And yet, the near-term economic and social impacts of ceding to the ocean are also undeniable, given current, capitalistic views of the coast, and these impacts often threaten the livelihoods and social connections of the least powerful — the ones that have the fewest resources to adapt to change. This is one of the core dilemmas that seawalls represent, and it’s not isolated to remote island nations or developing countries. Gray also looks at seawalls in the developed world, like the Big U, a controversial six-mile

swinging barrier in progress that is meant to protect New York City from future storm surges. Along with the estimated $119 million price tag, the project raises concerns over whether the finished product will even be effective, let alone be worth the unintended consequences.

Against this backdrop, Gray brings out the concept of placekeeping, a place-sensitive approach to climate change adaptation. Going farther than conventional notions of adaptation, which often involve well-intentioned but rather blunt strategies to invest in coastal armoring or conduct a managed retreat, placekeeping is holistic and hyperlocal, beginning with understanding coastal vulnerability within place-specific social and historical contexts.

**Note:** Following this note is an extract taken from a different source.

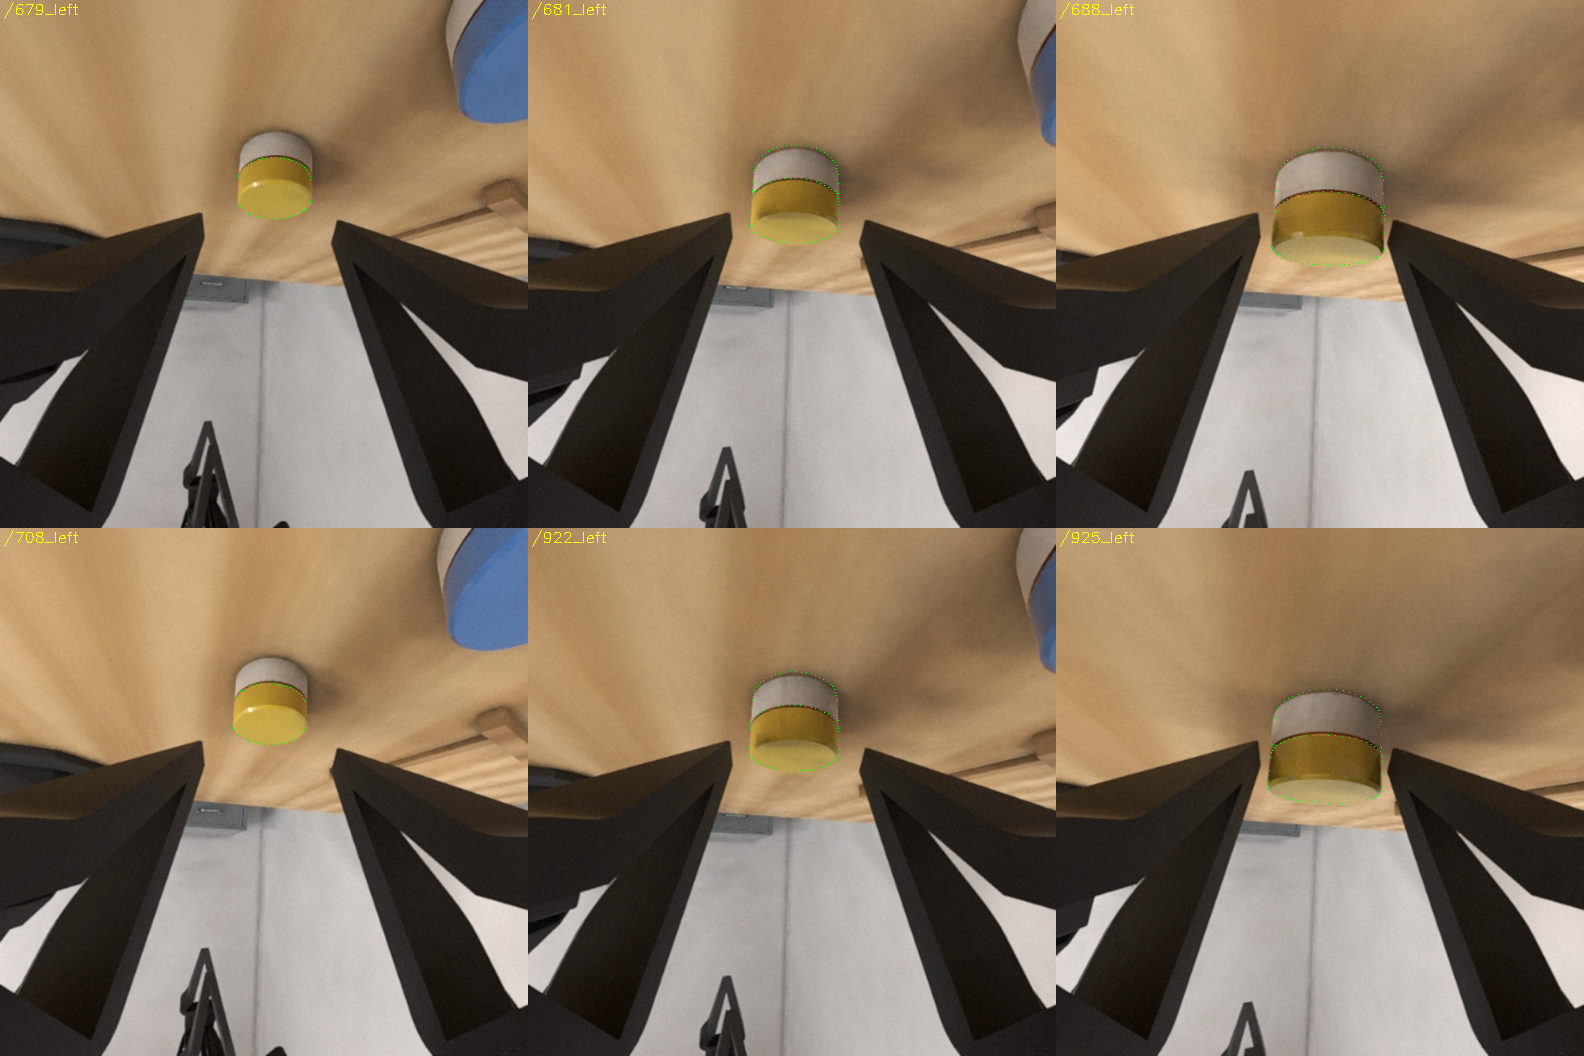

“I think that first we have to consider the social, cultural and environmental ramifications of business-as-usual development practices,” Gray said. “The stories of Guyana and the Maldives strongly suggest that seawalls encapsulate political dynamics that perpetuate hierarchies and dependencies, imposing constraints on future generations that are difficult to overcome. In the case of New York, I think that there are better — and more socially just — approaches to this problem, such as transforming vulnerable areas into places of non-extractive living.”

ocean eroding a seawall

Indeed, placekeeping strategies would differ from coastal community to coastal community, as the populations “assert their autonomy and shape life-affirming pathways amid environmental disruption,” according to Gray. It could mean a thinning of the land use in vulnerable areas; it could mean relocation. But it could also mean better public transit to enhance access and mobility, as well as nature-based resilience measures and innovative and just social and economic solutions.

“Ultimately, at its heart, placekeeping reflects a deep-seated yearning to uphold our ties to and presence within the places we call home while recognizing that this desire is embedded in relationships of power,” Gray said. “I wrote ‘In the Shadow of the Seawall as a corrective to the simplified and sensationalized narratives that dominate both popular and academic climate change discourses.

“My hope is that the book will awaken the sociological imagination, inviting readers into a world where the complexities of seawalls, placekeeping and adaptation, challenge assumptions and contribute to a more connected understanding of the struggle ahead.”